受刑者の4人に1人が外国人〜府中刑務所の知られざる実情〜
- 1 時間前
- 読了時間: 3分
受刑者の4人に1人が外国人〜府中刑務所の知られざる実情〜とは
“多国籍化” 60カ国の受刑者を収容する府中刑務所
「本当に恐ろしい時間だったと思います。思い出したくもありません…」
窃盗の罪などで服役中のベトナム人受刑者A(30代)は「技能実習生だった2年間は、どんな時間だったか?」という私の質問に一瞬の沈黙の後、顔をゆがめてこう答えた。
詳しい罪状は後述するが、府中刑務所では、Aのように技能実習先から逃亡して罪を犯し塀の中へと入ってしまうベトナム人が、ここ数年急増している。
出身国の最近8年間のデータを見ると2017年度から2023年度は中国がずっと1位だった。しかし、それまでトップ3にも入っていなかったベトナムが5年前に突如3位になると、2022、2023年度は2位、一昨年にはついに68人で中国を抜いて初めてトップになったのだ。
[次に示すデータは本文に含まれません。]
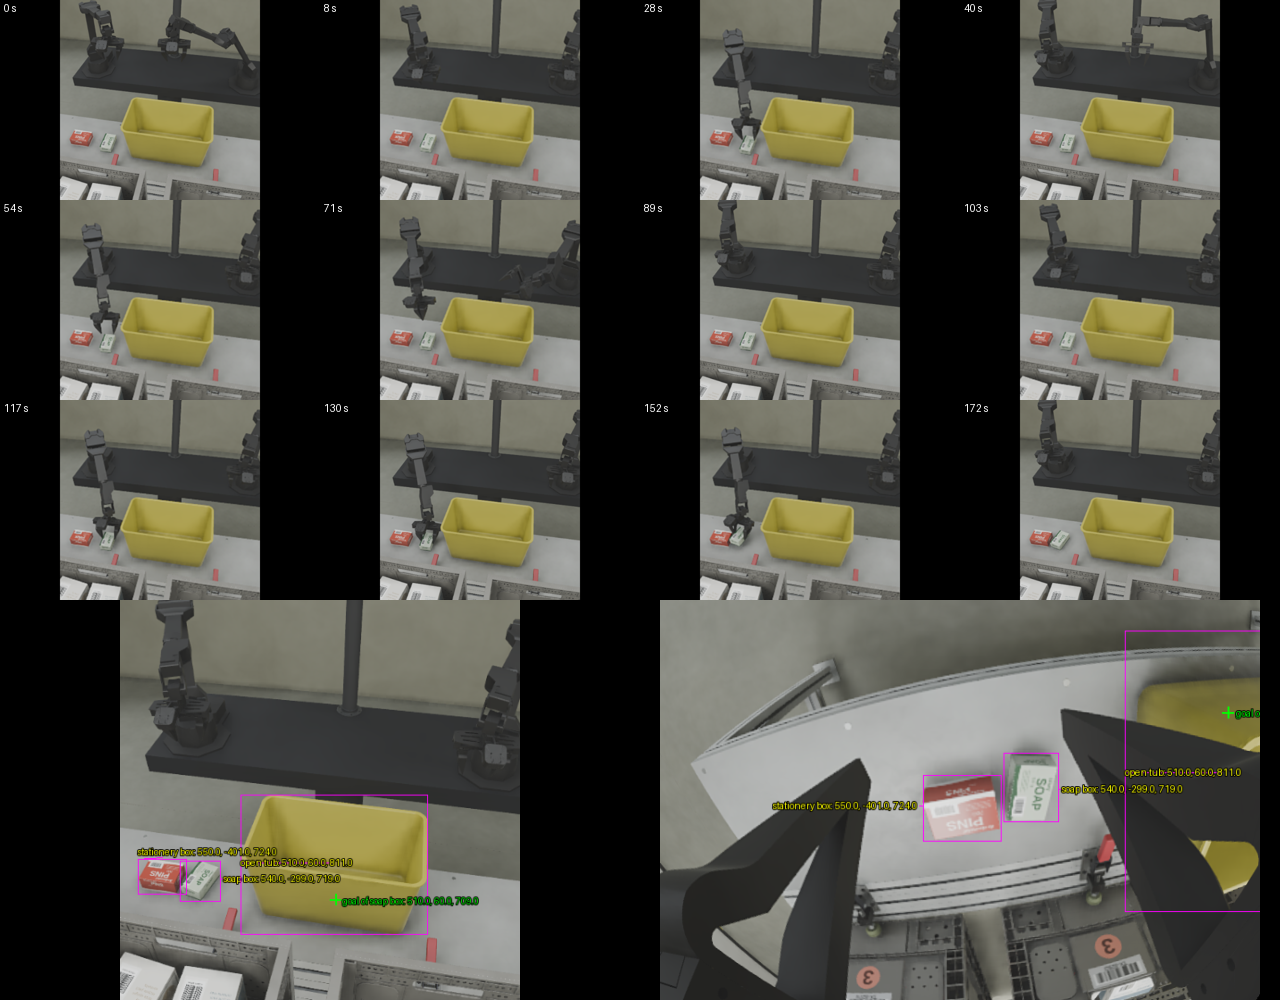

さらに府中刑務所では今、様々な国の受刑者が服役している。その数は実に60カ国・1地域、52言語(取材時2月)とまさに“多国籍化”しており、職員の苦労たるや想像を絶する。取材中にも通訳が極めて少ないグアテマラの少数言語を話す受刑者が入所した。何より“言葉の壁”は外国人にとってストレスとなりトラブルに発展してしまうことも多いという。
府中刑務所では、1995年には外国人受刑者に対応するため国際対策室を新設、現在は通訳などを担当する国際専門官が7人いる。この7人で30言語に対応でき、残りの言語は非常勤の職員や民間からの派遣でしのいでいるという現状だ。
先の衆院選でも外国人政策は大きな争点の一つにもなった。“社会を映す鏡”とも言われる塀の中をのぞくと解決すべき課題も見えてくる。
3月18日にテレビ朝日「大下容子ワイド!スクランブル」で特集として約30分にわたり、塀の中の現状を放送したが、お伝えしきれなかったことも多々あり本稿でさらに詳しくご紹介したい。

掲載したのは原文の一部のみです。